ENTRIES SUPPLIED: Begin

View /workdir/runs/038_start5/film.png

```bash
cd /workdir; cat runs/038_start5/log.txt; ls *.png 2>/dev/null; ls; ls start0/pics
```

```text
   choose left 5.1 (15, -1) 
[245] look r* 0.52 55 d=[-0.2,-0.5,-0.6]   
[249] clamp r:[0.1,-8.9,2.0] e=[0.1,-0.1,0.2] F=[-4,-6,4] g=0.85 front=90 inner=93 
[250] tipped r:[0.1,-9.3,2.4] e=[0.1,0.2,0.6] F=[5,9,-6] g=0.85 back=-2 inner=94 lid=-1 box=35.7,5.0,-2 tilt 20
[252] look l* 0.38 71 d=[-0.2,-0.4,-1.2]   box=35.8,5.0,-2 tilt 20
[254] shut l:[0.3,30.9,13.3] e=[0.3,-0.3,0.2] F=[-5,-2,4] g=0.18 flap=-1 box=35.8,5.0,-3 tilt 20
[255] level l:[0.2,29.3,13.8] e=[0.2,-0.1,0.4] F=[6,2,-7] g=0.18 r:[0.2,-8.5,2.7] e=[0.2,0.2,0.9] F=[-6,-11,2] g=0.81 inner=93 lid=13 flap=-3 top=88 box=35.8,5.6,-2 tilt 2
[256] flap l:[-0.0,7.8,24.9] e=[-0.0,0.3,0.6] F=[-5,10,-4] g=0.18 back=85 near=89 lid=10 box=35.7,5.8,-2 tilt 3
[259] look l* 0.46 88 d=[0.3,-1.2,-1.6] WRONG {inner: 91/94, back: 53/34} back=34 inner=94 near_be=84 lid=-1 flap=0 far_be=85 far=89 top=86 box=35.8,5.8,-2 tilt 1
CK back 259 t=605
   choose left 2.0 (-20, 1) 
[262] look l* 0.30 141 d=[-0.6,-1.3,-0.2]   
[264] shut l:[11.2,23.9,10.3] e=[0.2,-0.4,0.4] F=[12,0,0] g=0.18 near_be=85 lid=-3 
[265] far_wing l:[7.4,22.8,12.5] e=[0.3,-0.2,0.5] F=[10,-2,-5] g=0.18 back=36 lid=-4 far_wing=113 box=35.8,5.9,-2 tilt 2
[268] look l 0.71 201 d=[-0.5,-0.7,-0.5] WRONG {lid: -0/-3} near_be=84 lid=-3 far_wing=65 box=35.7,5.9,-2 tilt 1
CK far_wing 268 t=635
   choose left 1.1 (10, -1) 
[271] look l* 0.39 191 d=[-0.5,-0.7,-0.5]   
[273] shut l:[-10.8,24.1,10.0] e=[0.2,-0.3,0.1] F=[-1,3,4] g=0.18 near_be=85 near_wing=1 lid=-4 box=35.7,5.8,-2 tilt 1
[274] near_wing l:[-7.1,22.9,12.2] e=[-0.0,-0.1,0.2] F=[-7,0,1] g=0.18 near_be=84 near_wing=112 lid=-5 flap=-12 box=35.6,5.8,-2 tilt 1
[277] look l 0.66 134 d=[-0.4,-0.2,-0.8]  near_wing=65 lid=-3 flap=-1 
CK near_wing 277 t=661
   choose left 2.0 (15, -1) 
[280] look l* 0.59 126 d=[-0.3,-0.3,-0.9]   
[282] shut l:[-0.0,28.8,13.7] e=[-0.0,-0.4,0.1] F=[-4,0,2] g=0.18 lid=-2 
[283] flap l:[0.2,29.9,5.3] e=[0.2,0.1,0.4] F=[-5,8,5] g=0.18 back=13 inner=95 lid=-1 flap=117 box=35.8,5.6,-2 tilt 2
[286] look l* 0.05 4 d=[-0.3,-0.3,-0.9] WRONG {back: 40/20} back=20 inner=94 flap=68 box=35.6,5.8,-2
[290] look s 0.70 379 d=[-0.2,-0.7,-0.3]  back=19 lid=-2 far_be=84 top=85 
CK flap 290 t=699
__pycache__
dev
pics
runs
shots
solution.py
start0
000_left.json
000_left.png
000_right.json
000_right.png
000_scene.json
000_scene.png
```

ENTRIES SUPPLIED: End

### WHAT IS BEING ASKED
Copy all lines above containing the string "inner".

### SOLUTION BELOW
[249] clamp r:[0.1,-8.9,2.0] e=[0.1,-0.1,0.2] F=[-4,-6,4] g=0.85 front=90 inner=93 
[250] tipped r:[0.1,-9.3,2.4] e=[0.1,0.2,0.6] F=[5,9,-6] g=0.85 back=-2 inner=94 lid=-1 box=35.7,5.0,-2 tilt 20
[255] level l:[0.2,29.3,13.8] e=[0.2,-0.1,0.4] F=[6,2,-7] g=0.18 r:[0.2,-8.5,2.7] e=[0.2,0.2,0.9] F=[-6,-11,2] g=0.81 inner=93 lid=13 flap=-3 top=88 box=35.8,5.6,-2 tilt 2
[259] look l* 0.46 88 d=[0.3,-1.2,-1.6] WRONG {inner: 91/94, back: 53/34} back=34 inner=94 near_be=84 lid=-1 flap=0 far_be=85 far=89 top=86 box=35.8,5.8,-2 tilt 1
[283] flap l:[0.2,29.9,5.3] e=[0.2,0.1,0.4] F=[-5,8,5] g=0.18 back=13 inner=95 lid=-1 flap=117 box=35.8,5.6,-2 tilt 2
[286] look l* 0.05 4 d=[-0.3,-0.3,-0.9] WRONG {back: 40/20} back=20 inner=94 flap=68 box=35.6,5.8,-2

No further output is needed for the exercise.